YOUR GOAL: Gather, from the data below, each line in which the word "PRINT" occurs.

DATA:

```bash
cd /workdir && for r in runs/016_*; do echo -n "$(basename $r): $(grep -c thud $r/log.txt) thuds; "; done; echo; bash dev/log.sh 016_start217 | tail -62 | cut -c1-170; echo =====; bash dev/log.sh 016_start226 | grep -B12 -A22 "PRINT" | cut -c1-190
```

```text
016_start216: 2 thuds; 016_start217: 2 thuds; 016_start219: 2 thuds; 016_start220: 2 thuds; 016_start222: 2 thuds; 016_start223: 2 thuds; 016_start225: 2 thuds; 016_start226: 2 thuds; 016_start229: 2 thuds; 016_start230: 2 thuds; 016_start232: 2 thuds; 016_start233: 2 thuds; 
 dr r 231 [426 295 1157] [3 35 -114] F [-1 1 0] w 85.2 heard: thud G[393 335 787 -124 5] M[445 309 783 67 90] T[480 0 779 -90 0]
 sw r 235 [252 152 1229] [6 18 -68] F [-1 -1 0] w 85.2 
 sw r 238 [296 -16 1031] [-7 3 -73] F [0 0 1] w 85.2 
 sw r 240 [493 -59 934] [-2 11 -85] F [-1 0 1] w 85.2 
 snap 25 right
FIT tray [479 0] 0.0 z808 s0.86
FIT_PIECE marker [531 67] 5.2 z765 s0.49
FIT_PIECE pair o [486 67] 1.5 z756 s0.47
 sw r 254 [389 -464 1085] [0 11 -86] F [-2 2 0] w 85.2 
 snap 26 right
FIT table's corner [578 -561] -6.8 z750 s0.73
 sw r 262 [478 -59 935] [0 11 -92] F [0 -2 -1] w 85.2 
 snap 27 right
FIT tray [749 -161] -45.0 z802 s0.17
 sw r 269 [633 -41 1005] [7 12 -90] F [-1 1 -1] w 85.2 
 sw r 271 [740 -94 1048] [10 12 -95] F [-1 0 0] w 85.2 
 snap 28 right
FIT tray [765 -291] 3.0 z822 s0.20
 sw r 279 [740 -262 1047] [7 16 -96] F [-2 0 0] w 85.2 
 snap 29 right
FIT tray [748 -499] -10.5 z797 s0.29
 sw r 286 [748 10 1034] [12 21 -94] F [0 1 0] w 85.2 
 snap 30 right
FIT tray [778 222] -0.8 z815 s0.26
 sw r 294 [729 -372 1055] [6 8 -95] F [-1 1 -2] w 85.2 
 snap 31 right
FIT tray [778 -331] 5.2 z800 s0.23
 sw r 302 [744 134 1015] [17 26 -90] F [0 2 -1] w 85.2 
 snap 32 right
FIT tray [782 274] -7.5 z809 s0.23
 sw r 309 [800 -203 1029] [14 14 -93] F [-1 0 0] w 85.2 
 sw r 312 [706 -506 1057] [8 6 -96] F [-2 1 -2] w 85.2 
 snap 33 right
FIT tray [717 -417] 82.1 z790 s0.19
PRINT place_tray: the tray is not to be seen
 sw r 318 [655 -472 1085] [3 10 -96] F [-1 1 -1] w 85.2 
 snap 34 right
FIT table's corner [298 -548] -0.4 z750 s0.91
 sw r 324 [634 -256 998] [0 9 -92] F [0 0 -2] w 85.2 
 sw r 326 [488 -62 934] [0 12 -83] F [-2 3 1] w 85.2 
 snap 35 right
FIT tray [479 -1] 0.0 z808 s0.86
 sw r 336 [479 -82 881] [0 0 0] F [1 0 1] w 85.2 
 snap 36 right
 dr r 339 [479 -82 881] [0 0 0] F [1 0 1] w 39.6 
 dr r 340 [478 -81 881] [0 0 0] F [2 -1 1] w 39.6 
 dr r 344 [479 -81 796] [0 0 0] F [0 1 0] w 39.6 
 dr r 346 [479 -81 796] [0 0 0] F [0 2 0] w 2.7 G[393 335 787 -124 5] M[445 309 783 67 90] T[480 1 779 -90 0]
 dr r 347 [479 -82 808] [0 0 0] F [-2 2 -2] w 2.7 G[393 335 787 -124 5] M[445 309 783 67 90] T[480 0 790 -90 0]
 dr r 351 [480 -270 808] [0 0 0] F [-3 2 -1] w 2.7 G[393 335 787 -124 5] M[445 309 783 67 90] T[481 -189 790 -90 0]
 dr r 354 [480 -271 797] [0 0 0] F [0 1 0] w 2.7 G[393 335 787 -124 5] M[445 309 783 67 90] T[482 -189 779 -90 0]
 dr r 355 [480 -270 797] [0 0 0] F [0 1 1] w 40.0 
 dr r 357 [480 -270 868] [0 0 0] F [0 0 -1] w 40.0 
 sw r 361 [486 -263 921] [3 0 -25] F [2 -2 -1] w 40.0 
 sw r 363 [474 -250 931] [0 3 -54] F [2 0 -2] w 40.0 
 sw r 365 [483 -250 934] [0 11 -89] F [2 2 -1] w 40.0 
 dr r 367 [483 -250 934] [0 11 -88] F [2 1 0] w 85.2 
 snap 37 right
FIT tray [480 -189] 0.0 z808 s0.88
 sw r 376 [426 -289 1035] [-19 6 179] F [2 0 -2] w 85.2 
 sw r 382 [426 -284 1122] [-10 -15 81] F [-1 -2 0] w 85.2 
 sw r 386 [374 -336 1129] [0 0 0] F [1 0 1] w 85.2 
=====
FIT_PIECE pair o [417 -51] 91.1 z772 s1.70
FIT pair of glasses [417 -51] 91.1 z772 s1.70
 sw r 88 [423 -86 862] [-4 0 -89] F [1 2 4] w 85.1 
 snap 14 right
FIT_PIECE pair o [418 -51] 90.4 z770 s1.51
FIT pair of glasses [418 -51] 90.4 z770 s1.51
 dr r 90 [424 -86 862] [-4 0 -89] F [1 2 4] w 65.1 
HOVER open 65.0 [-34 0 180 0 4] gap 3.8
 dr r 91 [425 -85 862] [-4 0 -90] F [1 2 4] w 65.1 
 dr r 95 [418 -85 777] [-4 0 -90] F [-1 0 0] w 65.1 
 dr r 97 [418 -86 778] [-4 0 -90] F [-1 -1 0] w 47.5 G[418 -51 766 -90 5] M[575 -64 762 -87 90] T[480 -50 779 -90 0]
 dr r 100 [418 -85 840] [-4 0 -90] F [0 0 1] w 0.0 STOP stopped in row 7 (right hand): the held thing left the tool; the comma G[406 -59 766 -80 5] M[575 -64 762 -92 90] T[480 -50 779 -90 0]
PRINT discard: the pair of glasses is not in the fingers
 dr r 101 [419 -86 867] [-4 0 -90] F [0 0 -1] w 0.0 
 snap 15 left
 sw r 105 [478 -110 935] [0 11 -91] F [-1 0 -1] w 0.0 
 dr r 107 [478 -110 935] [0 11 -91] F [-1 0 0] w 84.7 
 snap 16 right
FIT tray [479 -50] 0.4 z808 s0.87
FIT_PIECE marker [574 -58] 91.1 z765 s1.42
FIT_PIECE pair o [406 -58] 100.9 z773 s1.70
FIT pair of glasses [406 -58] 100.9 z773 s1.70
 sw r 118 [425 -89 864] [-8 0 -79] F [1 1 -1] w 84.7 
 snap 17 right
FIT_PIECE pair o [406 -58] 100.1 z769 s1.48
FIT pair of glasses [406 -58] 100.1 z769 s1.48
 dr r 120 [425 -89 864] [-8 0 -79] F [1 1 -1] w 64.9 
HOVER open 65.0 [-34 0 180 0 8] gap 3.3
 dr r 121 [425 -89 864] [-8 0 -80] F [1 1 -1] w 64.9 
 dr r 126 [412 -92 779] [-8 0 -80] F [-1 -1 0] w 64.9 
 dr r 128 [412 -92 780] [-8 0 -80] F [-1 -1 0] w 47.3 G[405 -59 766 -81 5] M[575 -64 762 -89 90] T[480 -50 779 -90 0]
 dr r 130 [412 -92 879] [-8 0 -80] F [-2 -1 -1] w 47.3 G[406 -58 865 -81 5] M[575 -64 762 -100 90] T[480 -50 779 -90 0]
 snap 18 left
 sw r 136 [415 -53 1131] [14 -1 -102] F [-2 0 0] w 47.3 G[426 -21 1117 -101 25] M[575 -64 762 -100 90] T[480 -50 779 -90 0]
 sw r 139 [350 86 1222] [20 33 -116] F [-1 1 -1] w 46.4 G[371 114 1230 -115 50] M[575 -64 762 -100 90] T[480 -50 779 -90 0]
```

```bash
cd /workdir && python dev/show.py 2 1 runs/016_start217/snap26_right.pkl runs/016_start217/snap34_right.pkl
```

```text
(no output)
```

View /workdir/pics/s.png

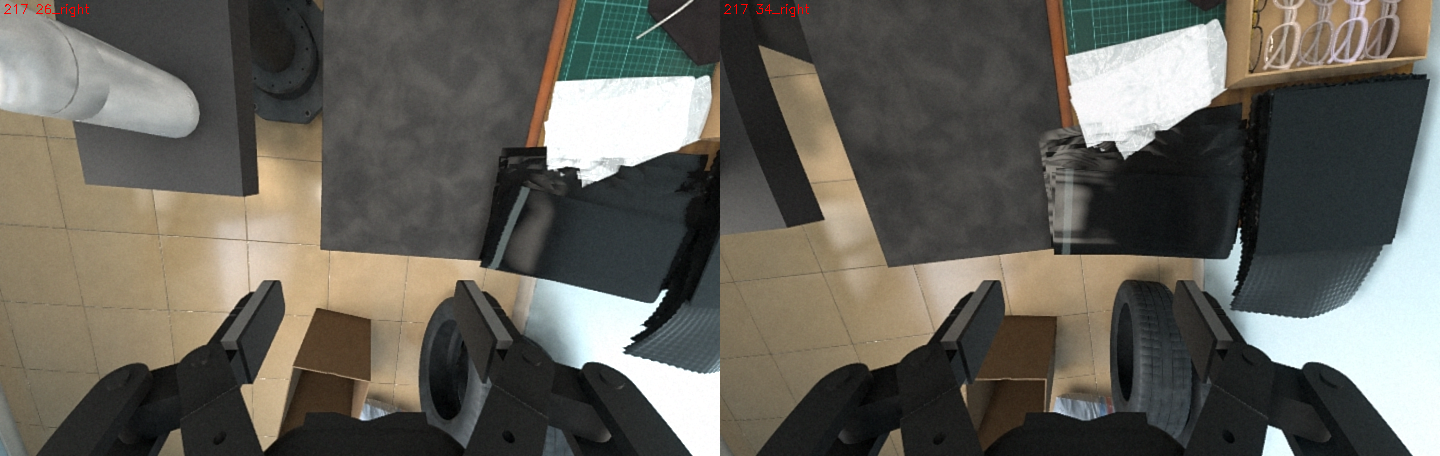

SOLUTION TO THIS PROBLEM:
cd /workdir && for r in runs/016_*; do echo -n "$(basename $r): $(grep -c thud $r/log.txt) thuds; "; done; echo; bash dev/log.sh 016_start217 | tail -62 | cut -c1-170; echo =====; bash dev/log.sh 016_start226 | grep -B12 -A22 "PRINT" | cut -c1-190
PRINT place_tray: the tray is not to be seen
PRINT discard: the pair of glasses is not in the fingers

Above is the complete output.